You may be able to read: it’s King Wamba, Visigothic ruler of Spain, 672-680. So the Goths are here too. But, interestingly, not all of them. Roderick (710-711), who lost Spain to the Muslims, has no place here; nor does Witiza (687-710), whose sons are legendarily supposed to have given the invaders the battle rather than accept Roderick. A few others were lacking too, I don’t know what their problem for the planners were: but Reccared, the first Catholic king of Spain, was there twice, once in the garden and once proudly upon the palace roof. All the same, the Goths were all depicted like Wamba, big fleshy men with beetling brows, not like the slight and visionary Romantic kings of the Reconquest. I was very interested by all the spin that had gone into this statuary.
All the same! This isn’t really medieval, this is medievalism. I did have a brief hunt around, if only because as I’d approached the palace, I’d kept seeing this:
I don’t know what you think, but to me it looks like a mosque, or more relevantly perhaps, like the mixed-up cathedral in Palermo that kind of was a mosque only Christian. But actually working out what this dome is on top of was very hard on the ground because of the height of the buildings and the narrow streets; from ground level nearby, you can’t see it. I think that what was hiding it was a Carmelite convent, which was firmly locked, but if so the façade was much newer than this building at its core. But is that dome medieval? Well, I’m not sure.
I think this is, though:
The Museum had given me a map, and somewhere in this neck of the woods it had marked “muralla árabe”, ‘Arab wall’. Is this it? It’s set into the very very new walls of the Senate House, so someone has gone to some effort to preserve it, but at its ends there’s modern red-clay tile that suggested to me that before the Senate House enveloped it, it had already been preserved as part of some other newer structure. The actual work of the wall is much older than at least two layers of building around it, then. I think this lonely fragment might be most of what’s left of medieval Madrid…
But that doesn’t matter, because Madrid being the capital, it has been able to bring the Middle Ages to it! I braved the metro, and obeying instructions still made my way to the Museo Arqueológico Nacional. Now it was not perhaps the best time to do this, as about three-quarters of it was shut for refurbishment, but that meant that what they did have on display was the absolute best, and all very shiny. Rarely have I seen so much gold in so short a time, and I work amidst quite a lot you know… The prehistoric collections are especially rich, though less in gold and more in stone, but some of that is quite splendid too: this lady is kind of the face of the Museo.

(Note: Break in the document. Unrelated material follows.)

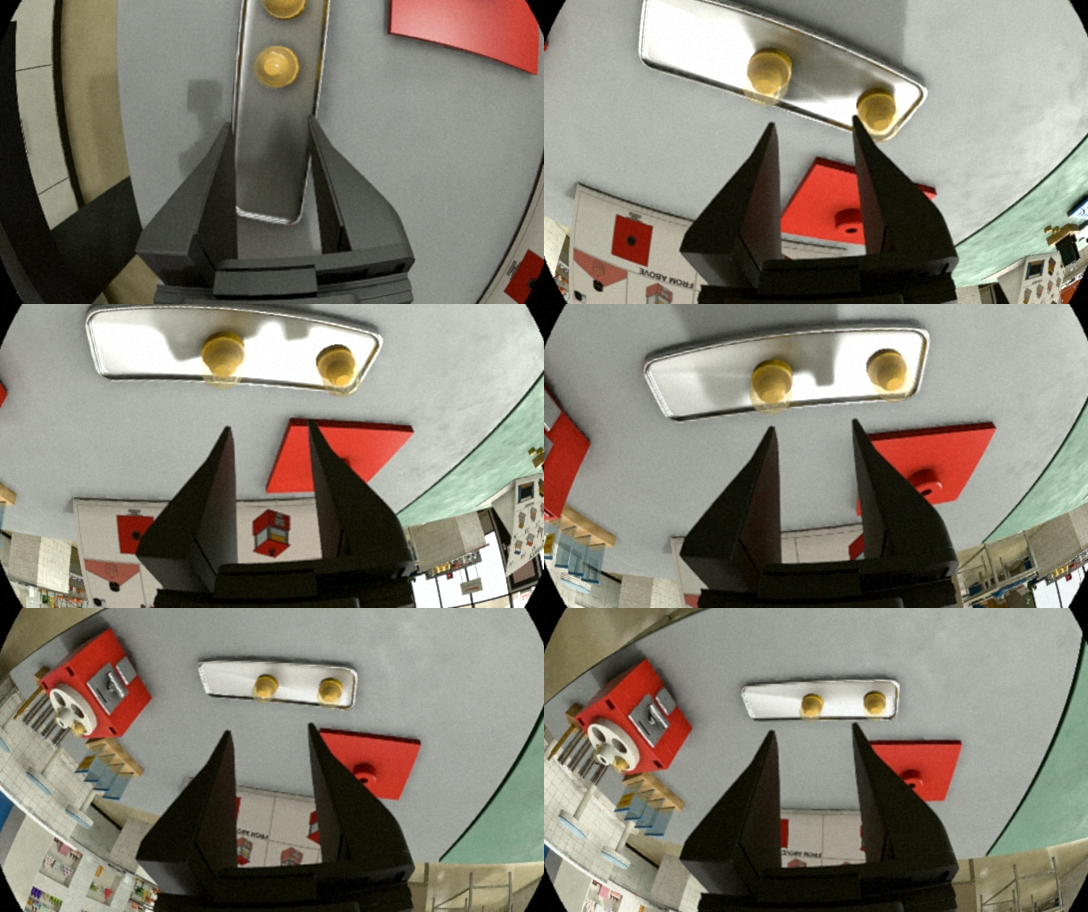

How old would you say she is? Correct answer, 2400 or so. It looks fresh and modern up close, amazing object. But, for the medievalist, there is a very clear win from a visit to this museum. Not the piles of Roman stuff, including a water pump so well preserved I initially didn’t believe it wasn’t a replica. Not the lots of Roman coins (a few silver, but mainly gold); not even the hoard of eighty tremisses of various Gothic and Frankish ancestries they have scattered in one cabinet. No, it’s definitely these:
These are the Visigothic hanging crowns. I’ve seen Roger Collins argue that they were converted from crowns for wear on ceremonial occasions like riding out on campaign, but orthodoxy is still currently that they were made like this as presentation pieces, symbolising royal favour, in much the same way as it has been argued the Visigothic kings struck gold coin, though the work of Philip Grierson and others has done a lot to suggest that those were in fact intended for circulation like English ones. Anyway. The middle one, and largest, was given by Reccesuinth, and his name is hung from it in letters like a child’s mobile, R E C C E S V I N T V S R E X. It’s amazing: such display, and such a childish-looking form of art. Maybe the sculptor was right to make the Visigothic kings so literally low-browed eh? But I rather like it all the same.